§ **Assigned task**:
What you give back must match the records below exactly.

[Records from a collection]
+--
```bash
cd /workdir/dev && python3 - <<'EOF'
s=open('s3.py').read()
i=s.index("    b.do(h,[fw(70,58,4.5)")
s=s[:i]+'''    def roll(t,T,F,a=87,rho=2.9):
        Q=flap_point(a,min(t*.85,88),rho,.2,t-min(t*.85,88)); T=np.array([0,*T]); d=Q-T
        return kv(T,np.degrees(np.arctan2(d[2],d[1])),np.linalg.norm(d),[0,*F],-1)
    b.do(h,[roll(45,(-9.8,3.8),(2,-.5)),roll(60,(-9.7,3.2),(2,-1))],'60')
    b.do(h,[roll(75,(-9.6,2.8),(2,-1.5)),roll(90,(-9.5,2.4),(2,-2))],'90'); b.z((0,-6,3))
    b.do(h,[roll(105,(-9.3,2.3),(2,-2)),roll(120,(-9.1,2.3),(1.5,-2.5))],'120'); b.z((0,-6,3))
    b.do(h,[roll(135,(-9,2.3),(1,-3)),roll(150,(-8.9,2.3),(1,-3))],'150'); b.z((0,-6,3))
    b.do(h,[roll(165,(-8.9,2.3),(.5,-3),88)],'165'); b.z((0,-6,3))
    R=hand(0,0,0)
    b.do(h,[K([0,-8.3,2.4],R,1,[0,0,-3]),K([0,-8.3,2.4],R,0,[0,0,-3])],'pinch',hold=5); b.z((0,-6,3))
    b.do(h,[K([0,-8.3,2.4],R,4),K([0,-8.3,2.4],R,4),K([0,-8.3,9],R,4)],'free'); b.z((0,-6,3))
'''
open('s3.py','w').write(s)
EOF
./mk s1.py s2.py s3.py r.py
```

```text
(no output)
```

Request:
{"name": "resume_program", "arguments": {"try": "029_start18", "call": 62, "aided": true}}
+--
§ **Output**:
```bash
cd /workdir/dev && python3 - <<'EOF'
s=open('s3.py').read()
i=s.index("    b.do(h,[fw(70,58,4.5)")
s=s[:i]+'''    def roll(t,T,F,a=87,rho=2.9):
        Q=flap_point(a,min(t*.85,88),rho,.2,t-min(t*.85,88)); T=np.array([0,*T]); d=Q-T
        return kv(T,np.degrees(np.arctan2(d[2],d[1])),np.linalg.norm(d),[0,*F],-1)
    b.do(h,[roll(45,(-9.8,3.8),(2,-.5)),roll(60,(-9.7,3.2),(2,-1))],'60')
    b.do(h,[roll(75,(-9.6,2.8),(2,-1.5)),roll(90,(-9.5,2.4),(2,-2))],'90'); b.z((0,-6,3))
    b.do(h,[roll(105,(-9.3,2.3),(2,-2)),roll(120,(-9.1,2.3),(1.5,-2.5))],'120'); b.z((0,-6,3))
    b.do(h,[roll(135,(-9,2.3),(1,-3)),roll(150,(-8.9,2.3),(1,-3))],'150'); b.z((0,-6,3))
    b.do(h,[roll(165,(-8.9,2.3),(.5,-3),88)],'165'); b.z((0,-6,3))
    R=hand(0,0,0)
    b.do(h,[K([0,-8.3,2.4],R,1,[0,0,-3]),K([0,-8.3,2.4],R,0,[0,0,-3])],'pinch',hold=5); b.z((0,-6,3))
    b.do(h,[K([0,-8.3,2.4],R,4),K([0,-8.3,2.4],R,4),K([0,-8.3,9],R,4)],'free'); b.z((0,-6,3))
'''
open('s3.py','w').write(s)
EOF
./mk s1.py s2.py s3.py r.py
```

```text
(no output)
```

Request:
{"name": "resume_program", "arguments": {"try": "029_start18", "call": 62, "aided": true}}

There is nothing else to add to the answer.